Tren aksesoris juga berubah cukup cepat mengikuti gaya hidup dan budaya populer. Produk yang laris bulan ini belum tentu masih diminati enam bulan ke depan, sehingga pelaku usaha perlu terus memantau apa yang sedang digemari di media sosial dan menyesuaikan desain tanpa kehilangan identitas produk. Bagi yang serius menjalankan usaha ini dalam jangka panjang, sebaiknya juga mulai mempertimbangkan legalitas usaha sederhana seperti NIB agar lebih mudah mengakses program pembiayaan UMKM atau bermitra dengan platform tertentu.

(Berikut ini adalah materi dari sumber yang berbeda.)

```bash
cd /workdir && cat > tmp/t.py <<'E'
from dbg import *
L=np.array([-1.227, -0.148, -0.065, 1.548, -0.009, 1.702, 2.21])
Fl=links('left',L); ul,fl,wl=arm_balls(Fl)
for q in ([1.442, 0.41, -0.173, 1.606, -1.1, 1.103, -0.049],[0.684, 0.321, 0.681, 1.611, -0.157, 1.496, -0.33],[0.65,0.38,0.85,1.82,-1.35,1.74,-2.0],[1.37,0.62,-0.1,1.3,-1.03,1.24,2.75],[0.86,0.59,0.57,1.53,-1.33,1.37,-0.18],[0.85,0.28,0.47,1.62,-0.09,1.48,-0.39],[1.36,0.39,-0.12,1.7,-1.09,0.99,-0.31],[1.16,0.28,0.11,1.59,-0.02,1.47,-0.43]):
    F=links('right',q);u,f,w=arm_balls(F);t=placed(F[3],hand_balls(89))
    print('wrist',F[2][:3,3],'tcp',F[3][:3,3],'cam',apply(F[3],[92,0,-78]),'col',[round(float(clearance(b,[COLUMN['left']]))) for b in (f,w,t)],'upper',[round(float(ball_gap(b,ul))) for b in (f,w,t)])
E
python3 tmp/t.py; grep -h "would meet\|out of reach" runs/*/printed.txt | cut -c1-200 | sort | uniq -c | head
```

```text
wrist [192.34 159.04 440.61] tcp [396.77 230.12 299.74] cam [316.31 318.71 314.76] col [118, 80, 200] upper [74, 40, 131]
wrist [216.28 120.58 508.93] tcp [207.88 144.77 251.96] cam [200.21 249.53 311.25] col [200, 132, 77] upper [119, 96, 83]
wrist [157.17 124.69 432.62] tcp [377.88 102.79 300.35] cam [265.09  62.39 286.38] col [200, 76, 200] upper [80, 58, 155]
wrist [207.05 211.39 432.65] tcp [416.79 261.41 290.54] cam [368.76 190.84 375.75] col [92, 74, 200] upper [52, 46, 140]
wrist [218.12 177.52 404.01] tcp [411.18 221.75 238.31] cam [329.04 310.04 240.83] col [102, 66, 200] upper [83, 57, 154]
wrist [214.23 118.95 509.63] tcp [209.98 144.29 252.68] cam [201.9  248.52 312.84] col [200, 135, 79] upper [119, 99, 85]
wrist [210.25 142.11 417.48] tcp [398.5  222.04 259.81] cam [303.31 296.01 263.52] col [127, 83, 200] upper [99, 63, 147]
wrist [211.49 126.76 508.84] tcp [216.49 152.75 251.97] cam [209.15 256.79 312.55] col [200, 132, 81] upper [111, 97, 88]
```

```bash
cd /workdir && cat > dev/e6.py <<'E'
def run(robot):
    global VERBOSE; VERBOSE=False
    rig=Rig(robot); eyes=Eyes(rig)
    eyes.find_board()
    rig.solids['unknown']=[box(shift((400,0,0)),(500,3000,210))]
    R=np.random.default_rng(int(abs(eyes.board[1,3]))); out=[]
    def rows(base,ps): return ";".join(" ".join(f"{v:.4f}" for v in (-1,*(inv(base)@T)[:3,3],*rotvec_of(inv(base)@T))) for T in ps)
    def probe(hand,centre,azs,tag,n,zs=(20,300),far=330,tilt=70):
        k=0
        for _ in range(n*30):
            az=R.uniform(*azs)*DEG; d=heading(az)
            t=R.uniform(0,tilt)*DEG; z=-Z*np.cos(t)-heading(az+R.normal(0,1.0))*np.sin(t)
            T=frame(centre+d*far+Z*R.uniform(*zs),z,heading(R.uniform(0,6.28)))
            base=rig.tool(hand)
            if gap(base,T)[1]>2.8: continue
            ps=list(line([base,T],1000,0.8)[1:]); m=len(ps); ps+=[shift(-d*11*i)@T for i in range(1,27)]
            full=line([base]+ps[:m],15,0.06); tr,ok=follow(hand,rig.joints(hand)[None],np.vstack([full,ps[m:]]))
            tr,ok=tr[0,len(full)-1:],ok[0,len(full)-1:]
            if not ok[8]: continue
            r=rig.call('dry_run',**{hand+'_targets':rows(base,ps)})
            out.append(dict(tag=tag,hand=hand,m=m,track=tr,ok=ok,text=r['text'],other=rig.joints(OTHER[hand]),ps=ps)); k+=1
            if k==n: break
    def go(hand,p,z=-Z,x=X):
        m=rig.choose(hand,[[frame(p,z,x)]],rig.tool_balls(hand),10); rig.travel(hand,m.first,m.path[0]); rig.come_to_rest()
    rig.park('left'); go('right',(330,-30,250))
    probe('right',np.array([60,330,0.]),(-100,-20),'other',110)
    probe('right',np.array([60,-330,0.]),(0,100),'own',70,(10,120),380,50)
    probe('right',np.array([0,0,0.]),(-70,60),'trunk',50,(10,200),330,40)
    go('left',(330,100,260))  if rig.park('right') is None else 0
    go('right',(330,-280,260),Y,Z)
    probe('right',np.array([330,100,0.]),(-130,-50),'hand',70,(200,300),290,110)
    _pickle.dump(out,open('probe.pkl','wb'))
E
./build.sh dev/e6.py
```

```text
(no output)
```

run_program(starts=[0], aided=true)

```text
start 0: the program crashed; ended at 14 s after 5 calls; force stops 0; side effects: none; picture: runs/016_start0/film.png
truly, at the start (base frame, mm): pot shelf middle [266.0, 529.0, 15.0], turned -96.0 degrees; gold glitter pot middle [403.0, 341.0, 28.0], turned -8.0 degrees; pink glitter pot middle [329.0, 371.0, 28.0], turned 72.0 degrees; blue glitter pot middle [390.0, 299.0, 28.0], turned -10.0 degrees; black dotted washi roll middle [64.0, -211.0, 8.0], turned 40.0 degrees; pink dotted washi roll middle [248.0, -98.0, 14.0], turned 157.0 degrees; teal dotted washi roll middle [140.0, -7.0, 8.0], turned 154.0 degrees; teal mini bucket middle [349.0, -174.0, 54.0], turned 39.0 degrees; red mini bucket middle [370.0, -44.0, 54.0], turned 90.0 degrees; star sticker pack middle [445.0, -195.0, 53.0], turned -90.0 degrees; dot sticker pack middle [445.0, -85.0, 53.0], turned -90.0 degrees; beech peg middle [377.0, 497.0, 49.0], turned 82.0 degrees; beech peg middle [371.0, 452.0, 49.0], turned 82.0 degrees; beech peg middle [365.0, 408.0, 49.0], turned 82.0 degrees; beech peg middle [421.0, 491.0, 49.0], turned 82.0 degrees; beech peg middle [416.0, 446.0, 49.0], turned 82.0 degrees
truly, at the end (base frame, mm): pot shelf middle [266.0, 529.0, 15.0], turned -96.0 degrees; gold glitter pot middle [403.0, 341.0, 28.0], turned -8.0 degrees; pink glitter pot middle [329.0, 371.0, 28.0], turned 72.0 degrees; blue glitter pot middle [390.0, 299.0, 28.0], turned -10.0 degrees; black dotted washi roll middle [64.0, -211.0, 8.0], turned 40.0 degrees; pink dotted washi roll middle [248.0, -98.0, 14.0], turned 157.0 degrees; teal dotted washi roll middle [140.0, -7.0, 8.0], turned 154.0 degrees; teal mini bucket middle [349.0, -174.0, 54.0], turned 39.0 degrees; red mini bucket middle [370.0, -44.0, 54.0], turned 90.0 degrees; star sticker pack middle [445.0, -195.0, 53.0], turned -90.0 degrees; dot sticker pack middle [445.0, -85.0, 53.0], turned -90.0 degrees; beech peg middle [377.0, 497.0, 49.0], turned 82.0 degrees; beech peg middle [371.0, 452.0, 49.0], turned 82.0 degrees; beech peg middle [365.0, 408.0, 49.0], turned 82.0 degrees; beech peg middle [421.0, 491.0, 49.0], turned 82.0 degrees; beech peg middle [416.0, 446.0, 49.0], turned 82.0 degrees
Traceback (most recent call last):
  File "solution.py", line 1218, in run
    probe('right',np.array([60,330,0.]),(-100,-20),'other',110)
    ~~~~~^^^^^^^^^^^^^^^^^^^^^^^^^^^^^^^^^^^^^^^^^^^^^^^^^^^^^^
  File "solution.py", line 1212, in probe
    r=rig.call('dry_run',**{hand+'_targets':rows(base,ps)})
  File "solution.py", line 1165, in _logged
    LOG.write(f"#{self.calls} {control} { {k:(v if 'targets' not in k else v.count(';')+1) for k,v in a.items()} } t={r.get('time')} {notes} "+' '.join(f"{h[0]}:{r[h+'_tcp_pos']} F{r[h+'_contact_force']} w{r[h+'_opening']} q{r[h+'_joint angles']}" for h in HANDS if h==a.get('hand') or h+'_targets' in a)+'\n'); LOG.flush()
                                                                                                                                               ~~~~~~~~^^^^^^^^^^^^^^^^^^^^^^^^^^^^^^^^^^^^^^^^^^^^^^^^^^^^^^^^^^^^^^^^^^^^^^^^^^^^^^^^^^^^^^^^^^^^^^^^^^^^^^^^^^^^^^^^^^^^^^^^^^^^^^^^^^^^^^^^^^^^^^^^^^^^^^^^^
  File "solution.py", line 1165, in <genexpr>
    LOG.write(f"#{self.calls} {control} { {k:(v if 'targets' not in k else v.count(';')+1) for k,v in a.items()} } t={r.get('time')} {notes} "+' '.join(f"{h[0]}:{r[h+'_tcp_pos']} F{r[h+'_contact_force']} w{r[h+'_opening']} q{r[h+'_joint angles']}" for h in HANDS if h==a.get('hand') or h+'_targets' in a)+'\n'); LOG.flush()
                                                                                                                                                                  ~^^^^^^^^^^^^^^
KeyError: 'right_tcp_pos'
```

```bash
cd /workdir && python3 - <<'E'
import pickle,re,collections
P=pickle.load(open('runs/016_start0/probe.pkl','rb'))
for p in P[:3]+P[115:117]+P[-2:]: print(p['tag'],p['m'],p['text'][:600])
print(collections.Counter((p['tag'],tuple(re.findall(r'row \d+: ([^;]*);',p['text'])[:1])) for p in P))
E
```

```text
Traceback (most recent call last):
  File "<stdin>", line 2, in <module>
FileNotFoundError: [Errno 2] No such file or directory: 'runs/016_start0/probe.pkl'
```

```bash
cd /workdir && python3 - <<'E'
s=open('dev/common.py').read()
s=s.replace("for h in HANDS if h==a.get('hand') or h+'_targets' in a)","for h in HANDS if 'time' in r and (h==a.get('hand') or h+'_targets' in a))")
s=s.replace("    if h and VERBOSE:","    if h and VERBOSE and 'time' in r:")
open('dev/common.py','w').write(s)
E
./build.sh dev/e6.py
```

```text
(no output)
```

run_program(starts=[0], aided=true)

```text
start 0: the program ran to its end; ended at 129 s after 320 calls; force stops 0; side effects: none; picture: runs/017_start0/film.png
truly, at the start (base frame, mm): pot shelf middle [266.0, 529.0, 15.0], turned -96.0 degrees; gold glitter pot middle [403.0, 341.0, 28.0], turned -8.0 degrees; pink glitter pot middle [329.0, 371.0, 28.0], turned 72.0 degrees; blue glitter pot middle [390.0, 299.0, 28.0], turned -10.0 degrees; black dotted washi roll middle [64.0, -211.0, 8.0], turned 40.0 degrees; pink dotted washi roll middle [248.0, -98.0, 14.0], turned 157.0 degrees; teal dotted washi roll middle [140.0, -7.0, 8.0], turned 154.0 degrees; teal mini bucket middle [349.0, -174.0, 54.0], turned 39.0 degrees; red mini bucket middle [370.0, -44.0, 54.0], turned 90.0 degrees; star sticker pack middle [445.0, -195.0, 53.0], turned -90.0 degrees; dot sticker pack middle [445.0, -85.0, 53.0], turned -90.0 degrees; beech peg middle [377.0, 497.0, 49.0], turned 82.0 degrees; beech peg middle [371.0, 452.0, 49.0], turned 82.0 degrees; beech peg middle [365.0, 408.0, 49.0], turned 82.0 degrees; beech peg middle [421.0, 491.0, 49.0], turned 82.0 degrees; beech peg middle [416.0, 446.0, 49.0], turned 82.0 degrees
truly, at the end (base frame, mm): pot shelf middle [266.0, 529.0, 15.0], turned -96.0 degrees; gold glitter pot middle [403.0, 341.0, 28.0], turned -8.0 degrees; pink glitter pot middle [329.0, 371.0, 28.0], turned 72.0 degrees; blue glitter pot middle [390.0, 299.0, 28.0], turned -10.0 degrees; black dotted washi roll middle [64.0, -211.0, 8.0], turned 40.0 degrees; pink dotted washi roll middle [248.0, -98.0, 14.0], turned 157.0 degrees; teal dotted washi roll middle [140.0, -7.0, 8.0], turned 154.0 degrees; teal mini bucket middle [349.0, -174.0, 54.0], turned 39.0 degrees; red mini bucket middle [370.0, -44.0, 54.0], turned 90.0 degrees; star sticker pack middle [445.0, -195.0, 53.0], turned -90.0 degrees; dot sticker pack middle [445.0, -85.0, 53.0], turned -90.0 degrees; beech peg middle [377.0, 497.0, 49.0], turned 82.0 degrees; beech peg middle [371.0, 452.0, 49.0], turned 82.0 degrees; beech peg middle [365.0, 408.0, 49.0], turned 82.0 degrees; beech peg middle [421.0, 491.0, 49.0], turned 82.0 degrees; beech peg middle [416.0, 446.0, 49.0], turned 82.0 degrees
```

Peluang usaha aksesoris pada dasarnya bukan lagi soal ada atau tidaknya pasar, karena data menunjukkan pasar itu jelas ada dan terus tumbuh. Yang membedakan siapa yang bertahan dan siapa yang tenggelam adalah kejelian memilih niche yang sesuai kemampuan produksi, konsistensi dalam membangun citra produk, dan kecepatan beradaptasi dengan selera pasar yang terus bergeser. Pelaku usaha yang memulai dari niche kecil namun spesifik, alih-alih mencoba menjual segala jenis aksesoris sekaligus, umumnya punya peluang lebih besar untuk membangun basis pelanggan yang loyal.